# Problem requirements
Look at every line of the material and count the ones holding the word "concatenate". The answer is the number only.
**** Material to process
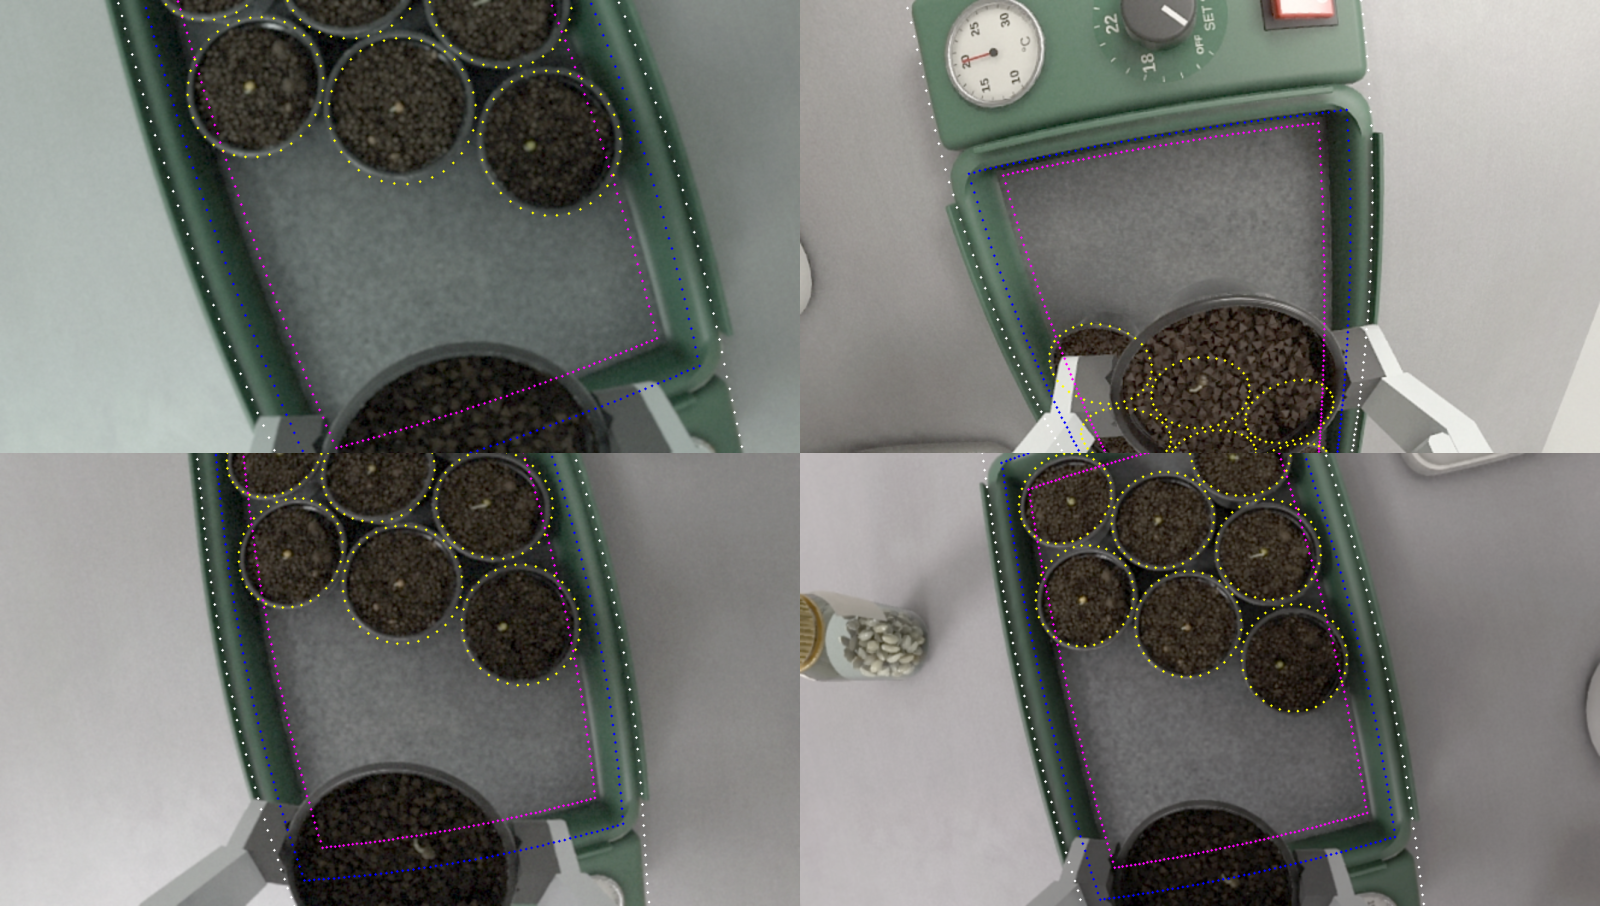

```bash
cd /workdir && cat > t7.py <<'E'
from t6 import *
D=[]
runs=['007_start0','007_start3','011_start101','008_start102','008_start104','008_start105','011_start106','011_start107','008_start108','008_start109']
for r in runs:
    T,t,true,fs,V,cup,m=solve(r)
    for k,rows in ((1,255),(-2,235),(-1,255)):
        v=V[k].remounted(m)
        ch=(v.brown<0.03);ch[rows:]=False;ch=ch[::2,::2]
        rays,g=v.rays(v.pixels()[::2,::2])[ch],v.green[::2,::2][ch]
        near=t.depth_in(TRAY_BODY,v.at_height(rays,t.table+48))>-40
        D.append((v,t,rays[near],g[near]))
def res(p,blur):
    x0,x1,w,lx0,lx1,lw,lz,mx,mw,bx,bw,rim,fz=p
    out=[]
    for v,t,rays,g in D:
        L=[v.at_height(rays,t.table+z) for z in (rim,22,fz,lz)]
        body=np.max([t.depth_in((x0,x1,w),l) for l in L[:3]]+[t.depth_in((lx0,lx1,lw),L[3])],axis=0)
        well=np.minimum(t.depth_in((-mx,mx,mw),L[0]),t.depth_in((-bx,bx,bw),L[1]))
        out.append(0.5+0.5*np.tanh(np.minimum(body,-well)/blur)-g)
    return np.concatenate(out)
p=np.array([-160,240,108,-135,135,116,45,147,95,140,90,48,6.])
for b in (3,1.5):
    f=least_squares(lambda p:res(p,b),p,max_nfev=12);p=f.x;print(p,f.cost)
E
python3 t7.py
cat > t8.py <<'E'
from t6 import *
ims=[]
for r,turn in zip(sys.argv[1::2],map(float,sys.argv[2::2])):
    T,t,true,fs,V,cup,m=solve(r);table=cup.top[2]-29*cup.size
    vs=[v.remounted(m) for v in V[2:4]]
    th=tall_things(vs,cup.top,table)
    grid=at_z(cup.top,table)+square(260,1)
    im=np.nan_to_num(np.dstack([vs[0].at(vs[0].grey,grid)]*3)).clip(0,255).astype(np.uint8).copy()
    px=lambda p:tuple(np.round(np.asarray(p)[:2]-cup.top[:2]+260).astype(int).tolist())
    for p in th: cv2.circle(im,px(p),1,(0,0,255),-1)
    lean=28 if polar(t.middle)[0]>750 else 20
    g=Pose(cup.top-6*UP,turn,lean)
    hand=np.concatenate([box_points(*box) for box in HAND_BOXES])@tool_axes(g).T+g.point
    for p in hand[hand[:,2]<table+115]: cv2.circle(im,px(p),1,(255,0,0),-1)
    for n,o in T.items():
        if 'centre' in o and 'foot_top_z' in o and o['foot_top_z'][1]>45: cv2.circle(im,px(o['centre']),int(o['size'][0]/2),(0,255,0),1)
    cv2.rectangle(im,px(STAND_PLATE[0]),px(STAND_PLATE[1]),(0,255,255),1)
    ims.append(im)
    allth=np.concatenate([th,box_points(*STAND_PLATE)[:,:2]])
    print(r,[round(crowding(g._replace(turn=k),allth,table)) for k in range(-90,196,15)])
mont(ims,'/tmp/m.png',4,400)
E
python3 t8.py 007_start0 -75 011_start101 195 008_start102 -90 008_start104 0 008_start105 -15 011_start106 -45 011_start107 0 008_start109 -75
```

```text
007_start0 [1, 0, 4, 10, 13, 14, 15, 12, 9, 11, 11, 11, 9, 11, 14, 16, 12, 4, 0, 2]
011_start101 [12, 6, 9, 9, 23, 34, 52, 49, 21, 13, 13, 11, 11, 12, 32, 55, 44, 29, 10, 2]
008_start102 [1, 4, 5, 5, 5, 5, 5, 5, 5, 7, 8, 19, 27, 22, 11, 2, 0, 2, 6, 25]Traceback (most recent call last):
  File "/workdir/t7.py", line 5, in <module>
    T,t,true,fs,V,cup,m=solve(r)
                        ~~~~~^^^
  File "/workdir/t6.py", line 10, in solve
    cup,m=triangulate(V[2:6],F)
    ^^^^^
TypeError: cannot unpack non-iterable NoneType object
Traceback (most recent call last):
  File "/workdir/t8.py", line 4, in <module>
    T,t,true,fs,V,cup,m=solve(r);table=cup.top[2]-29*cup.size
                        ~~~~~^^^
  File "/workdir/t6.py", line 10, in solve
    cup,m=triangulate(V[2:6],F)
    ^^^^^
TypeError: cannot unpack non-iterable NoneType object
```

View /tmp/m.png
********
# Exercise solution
3